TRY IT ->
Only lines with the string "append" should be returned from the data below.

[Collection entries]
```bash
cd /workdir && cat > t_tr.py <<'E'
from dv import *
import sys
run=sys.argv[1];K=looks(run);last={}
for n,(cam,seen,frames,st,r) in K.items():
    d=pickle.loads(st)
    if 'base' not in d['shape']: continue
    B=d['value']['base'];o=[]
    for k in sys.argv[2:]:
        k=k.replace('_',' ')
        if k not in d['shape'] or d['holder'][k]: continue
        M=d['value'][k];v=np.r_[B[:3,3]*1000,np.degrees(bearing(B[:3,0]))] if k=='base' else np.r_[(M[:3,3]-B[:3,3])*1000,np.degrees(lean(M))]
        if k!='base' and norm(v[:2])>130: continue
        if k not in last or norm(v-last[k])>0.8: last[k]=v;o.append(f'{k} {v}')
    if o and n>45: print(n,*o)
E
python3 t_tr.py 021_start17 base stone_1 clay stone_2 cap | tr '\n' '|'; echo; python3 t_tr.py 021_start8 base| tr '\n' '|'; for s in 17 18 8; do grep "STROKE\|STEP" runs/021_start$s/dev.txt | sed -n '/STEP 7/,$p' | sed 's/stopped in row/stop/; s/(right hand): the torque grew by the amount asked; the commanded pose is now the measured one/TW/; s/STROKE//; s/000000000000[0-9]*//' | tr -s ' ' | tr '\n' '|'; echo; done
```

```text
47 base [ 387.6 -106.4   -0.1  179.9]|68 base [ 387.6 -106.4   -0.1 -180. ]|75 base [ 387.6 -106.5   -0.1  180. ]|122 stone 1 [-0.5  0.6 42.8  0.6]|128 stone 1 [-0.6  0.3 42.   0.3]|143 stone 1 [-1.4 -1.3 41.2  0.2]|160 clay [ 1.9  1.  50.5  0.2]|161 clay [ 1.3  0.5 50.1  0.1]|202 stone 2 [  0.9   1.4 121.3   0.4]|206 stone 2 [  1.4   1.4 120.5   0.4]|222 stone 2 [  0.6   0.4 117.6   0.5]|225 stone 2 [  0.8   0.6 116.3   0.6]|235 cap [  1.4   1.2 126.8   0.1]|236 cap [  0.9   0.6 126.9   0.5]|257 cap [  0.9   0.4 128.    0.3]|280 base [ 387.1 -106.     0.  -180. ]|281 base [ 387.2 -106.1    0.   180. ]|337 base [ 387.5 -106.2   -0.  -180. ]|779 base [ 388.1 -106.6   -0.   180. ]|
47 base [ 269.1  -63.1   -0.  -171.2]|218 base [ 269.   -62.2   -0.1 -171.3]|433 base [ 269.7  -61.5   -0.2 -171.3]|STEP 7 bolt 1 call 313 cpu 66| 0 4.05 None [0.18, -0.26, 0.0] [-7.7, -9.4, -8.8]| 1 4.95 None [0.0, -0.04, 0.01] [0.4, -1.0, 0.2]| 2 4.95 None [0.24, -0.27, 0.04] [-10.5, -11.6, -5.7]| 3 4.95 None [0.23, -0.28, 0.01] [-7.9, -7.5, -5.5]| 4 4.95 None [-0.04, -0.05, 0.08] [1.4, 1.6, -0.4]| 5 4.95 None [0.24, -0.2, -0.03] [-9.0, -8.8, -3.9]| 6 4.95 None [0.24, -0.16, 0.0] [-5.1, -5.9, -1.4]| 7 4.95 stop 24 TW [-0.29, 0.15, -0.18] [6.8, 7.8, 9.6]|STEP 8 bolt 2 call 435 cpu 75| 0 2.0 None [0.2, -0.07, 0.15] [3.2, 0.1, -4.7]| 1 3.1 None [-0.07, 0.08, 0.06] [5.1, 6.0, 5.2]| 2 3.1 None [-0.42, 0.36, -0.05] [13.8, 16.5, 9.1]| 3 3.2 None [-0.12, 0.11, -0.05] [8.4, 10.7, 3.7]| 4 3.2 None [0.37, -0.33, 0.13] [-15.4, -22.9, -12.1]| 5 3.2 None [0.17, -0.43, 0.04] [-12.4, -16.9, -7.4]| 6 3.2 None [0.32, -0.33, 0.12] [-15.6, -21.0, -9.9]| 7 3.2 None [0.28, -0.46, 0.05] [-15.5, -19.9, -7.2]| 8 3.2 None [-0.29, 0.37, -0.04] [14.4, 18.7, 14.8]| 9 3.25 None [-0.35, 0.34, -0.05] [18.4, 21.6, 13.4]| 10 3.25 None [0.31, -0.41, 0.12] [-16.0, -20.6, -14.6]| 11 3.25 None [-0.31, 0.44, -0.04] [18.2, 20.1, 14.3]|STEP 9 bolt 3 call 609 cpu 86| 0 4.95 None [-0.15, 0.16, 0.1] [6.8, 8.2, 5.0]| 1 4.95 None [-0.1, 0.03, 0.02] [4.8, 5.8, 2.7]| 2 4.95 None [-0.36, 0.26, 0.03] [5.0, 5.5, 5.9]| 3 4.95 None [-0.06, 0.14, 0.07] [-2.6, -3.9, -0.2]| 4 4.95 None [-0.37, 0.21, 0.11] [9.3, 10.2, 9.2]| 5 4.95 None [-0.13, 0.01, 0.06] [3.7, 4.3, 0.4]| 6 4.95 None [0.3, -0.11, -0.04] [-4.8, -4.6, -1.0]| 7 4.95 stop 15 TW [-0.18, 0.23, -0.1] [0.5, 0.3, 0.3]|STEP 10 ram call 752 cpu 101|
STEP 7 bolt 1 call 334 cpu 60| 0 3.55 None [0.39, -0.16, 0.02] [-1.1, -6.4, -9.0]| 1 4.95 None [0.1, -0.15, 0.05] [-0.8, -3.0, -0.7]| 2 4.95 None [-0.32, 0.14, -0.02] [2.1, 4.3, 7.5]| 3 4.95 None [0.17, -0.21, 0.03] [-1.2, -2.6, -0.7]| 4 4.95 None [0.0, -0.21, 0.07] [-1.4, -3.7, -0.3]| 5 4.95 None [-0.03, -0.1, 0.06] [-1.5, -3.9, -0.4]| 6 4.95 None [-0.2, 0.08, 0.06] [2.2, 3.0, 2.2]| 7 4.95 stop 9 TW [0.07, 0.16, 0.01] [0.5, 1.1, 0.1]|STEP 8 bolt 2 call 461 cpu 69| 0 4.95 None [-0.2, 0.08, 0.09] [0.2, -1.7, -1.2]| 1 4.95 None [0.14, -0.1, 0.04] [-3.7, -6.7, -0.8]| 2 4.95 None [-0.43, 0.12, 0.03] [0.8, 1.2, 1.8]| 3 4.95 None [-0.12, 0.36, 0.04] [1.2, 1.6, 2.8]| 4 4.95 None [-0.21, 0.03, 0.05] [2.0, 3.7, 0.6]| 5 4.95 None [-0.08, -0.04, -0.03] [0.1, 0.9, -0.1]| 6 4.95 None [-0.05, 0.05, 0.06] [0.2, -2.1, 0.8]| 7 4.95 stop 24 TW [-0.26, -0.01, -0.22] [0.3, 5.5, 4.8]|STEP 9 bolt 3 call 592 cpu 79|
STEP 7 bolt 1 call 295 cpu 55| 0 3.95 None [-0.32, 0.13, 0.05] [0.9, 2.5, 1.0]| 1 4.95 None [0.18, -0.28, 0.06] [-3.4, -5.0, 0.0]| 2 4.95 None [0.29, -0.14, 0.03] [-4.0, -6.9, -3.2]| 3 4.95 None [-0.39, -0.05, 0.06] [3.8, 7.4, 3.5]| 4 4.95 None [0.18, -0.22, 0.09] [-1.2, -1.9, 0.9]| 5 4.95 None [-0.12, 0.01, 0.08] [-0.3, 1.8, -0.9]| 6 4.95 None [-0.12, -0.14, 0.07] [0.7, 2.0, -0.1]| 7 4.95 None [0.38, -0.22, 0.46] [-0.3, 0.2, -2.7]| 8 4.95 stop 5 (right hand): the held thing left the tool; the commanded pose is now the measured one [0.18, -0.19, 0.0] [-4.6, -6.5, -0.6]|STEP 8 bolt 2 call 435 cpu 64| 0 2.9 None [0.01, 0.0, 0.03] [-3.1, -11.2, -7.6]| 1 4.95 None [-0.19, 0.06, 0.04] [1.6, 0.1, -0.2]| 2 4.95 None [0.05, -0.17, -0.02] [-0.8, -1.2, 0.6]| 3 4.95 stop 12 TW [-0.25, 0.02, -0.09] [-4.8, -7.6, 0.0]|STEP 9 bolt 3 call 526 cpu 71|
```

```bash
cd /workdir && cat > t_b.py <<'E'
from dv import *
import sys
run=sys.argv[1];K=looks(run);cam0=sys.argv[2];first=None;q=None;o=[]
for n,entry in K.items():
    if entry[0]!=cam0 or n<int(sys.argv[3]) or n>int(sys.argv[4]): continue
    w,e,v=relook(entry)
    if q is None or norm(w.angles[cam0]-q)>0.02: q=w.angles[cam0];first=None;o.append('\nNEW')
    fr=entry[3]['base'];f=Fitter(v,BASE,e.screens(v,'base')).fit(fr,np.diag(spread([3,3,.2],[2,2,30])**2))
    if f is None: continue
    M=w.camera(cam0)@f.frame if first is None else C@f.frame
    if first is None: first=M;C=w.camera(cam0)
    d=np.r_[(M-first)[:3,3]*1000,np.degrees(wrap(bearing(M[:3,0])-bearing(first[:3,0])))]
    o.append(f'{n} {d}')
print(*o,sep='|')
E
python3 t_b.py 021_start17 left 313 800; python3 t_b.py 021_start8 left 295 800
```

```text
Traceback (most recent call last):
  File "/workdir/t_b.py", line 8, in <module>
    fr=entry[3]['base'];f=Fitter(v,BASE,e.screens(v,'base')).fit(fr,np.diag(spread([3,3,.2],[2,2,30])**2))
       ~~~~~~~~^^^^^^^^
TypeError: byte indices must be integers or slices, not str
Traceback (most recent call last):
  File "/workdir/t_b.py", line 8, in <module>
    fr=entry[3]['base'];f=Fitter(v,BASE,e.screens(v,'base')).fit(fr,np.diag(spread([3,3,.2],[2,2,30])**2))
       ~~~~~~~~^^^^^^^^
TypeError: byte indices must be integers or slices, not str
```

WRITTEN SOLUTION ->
        if k not in last or norm(v-last[k])>0.8: last[k]=v;o.append(f'{k} {v}')
    if q is None or norm(w.angles[cam0]-q)>0.02: q=w.angles[cam0];first=None;o.append('\nNEW')
    o.append(f'{n} {d}')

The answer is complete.